De 1991 à 2000, le taux d’expansion de l’économie oscillera entre 4,4 et 9,7 %. Durant cette période, l’inflation sera modérée : entre 4,2 et 10,5 %.

L’émergence du secteur financier

Maurice évoluera graduellement vers une économie des services à mesure que le secteur financier et le tourisme deviendront les principaux axes de la richesse nationale. En 2001, le Premier ministre d’alors, sir Anerood Jugnauth, mène à bon port le projet de libéralisation des télécommunications avec l’objectif avoué de transformer Maurice en une cyber-île. Il faudra plusieurs années avant que la nouvelle industrie ne se développe. Aujourd’hui, le secteur des Tic-BPO représente 6,5 % du PIB national.

Le nouveau millénaire sera synonyme de remise en question. Avec la fin des préférences commerciales, le pays est condamné à repenser sa stratégie économique. Coup sur coup, l’Europe annonce la fin du Protocole Sucre et de l’accord multifibres. Dans le secteur sucre, cette décision aura une double conséquence. Les recettes sucrières baisseront de 36 % pour atteindre Rs 3,4 milliards. Dans un second temps, les patrons sucriers vont diversifier leurs activités en se tournant, notamment, vers l’immobilier et l’hôtellerie. L’industrie textile subira de plein fouet les effets de la fin l’accord multifibres, qui limitait les quotas des produits textiles, notamment de la Chine et de l’Inde. Évoluant sans filet de protection, le secteur manufacturier mauricien connaîtra une période de disette. L’Africa Growth and Opportunity Act(Agoa) – adoptée en 2000 et qui offre l’accès en franchise de douane à un ensemble de produits sur le marché américain – a toutefois permis à notre industrie manufacturière de maintenir la tête hors de l’eau. En 2012, elle enregistre une croissance faible de 1,9 %.

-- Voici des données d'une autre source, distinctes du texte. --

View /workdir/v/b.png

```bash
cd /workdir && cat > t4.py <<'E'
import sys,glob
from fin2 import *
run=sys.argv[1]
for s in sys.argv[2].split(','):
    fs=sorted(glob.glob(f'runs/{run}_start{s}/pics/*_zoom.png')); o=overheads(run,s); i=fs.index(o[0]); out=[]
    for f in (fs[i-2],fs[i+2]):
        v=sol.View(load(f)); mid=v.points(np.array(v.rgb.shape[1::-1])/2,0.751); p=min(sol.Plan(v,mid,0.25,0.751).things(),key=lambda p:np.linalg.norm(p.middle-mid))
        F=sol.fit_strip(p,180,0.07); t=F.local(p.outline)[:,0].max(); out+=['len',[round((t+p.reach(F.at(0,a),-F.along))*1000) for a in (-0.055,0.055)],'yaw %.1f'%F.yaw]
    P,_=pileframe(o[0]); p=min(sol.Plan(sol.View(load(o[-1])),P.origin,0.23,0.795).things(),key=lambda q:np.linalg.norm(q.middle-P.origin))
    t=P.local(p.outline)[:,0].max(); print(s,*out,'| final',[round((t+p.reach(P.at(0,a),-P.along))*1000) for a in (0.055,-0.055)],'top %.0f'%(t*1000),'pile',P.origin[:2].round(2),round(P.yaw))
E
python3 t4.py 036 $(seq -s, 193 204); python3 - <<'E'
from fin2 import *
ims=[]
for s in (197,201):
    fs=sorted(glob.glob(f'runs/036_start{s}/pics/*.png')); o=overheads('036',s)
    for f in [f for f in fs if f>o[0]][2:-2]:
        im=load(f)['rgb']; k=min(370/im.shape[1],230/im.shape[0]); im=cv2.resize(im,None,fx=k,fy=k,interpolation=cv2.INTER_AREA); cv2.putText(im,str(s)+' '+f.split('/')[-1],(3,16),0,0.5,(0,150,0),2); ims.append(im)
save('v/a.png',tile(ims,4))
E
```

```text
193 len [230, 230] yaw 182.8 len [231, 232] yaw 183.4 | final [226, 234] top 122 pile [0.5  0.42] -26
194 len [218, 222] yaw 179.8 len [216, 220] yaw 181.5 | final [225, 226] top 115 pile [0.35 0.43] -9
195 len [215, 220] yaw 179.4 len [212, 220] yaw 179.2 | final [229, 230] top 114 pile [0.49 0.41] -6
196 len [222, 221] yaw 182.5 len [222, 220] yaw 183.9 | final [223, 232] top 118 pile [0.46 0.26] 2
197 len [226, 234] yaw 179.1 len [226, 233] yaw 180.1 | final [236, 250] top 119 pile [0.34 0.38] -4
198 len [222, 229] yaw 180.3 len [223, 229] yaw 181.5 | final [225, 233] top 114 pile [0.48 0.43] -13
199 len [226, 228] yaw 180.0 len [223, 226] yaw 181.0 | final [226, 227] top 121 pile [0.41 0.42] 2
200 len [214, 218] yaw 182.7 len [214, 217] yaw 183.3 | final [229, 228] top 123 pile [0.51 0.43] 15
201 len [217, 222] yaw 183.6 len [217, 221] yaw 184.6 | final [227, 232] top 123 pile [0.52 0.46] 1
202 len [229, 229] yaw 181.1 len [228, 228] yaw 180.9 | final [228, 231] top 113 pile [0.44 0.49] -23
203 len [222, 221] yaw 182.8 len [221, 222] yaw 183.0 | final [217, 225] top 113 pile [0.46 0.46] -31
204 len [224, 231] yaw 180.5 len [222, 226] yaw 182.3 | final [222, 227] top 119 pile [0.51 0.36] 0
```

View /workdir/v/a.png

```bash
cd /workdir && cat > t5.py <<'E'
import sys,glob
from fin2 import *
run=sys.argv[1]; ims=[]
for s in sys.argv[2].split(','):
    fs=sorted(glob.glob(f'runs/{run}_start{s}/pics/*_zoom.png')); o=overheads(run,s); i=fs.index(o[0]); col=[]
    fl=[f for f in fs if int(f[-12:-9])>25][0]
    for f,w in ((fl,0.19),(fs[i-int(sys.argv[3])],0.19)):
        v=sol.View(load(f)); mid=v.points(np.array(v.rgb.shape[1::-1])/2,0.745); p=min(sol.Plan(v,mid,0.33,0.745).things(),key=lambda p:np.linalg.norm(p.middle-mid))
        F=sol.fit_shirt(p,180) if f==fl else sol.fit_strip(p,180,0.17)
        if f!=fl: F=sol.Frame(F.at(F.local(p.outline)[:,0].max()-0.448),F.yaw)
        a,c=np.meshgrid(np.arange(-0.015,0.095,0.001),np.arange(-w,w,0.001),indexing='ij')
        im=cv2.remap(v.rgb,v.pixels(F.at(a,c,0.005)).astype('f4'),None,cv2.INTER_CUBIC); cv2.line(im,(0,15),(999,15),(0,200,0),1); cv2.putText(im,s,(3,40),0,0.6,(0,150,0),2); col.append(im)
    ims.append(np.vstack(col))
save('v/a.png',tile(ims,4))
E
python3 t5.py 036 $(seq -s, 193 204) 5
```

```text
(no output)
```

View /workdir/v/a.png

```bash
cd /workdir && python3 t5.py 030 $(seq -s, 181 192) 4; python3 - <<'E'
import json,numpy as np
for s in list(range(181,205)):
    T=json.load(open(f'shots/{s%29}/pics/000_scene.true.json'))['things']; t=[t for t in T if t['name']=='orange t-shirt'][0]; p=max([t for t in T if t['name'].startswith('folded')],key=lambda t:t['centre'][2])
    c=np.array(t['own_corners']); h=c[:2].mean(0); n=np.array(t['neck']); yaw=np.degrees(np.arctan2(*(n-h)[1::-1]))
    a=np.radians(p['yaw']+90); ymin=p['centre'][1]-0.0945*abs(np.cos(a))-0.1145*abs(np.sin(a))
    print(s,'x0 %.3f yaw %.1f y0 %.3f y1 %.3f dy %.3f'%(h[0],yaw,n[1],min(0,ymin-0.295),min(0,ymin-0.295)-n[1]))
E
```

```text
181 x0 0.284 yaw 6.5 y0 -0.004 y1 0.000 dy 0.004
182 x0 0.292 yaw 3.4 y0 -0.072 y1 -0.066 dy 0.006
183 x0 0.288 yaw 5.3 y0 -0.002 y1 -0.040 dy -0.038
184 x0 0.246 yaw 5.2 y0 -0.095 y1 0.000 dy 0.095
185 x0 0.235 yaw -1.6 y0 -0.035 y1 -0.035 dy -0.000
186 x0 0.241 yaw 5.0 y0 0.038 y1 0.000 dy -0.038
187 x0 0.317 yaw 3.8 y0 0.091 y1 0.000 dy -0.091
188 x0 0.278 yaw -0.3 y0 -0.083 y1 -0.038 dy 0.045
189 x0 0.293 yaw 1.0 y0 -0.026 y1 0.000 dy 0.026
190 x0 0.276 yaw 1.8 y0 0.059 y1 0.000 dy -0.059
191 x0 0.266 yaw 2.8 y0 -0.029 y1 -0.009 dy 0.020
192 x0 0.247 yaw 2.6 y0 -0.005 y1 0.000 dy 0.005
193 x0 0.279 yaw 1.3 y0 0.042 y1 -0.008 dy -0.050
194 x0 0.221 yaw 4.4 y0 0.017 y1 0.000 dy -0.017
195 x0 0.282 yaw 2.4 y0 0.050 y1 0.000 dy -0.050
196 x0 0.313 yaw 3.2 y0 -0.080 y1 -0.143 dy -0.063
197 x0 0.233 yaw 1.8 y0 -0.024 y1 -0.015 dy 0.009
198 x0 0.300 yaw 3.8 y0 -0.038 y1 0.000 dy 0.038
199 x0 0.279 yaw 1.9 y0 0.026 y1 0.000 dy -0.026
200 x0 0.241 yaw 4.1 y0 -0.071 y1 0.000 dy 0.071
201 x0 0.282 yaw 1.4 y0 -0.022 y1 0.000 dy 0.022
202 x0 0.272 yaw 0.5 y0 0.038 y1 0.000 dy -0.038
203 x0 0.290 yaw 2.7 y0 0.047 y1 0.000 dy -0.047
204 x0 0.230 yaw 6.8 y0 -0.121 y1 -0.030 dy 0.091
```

En 2006, le ministre des Finances d’alors, Rama Sithanen, enclenche les réformes en vue de renforcer l’attrait de Maurice comme une destination des affaires, en simplifiant notamment les procédures pour faire du business et en adoptant une politique fiscale assouplie avec un taux d’imposition uniforme de 15 % pour les entreprises et les particuliers. Une politique qui a permis au pays de résister à la crise en continuant à attirer des IDE. Dans le dernier rapport du Doing Business de la Banque mondiale, Maurice a gagné cinq places, évoluant du 24e au 19e rang.

Ces quarante-cinq dernières années, l’économie mauricienne s’est toujours remise en question. Elle a su faire preuve de réactivité, se diversifiant quand le contexte l’exigeait. Nous sommes désormais reconnus comme une économie à revenu intermédiaire.

Aujourd’hui encore, Maurice se retrouve à la croisée des chemins. La crise a testé notre résilience. Avec l’affaiblissement de l’Europe, qui est son principal marché, Maurice est appelée à se tourner davantage vers d’autres partenaires commerciaux. Il se lancera le défi de devenir le pont commercial entre l’Asie et l’Afrique.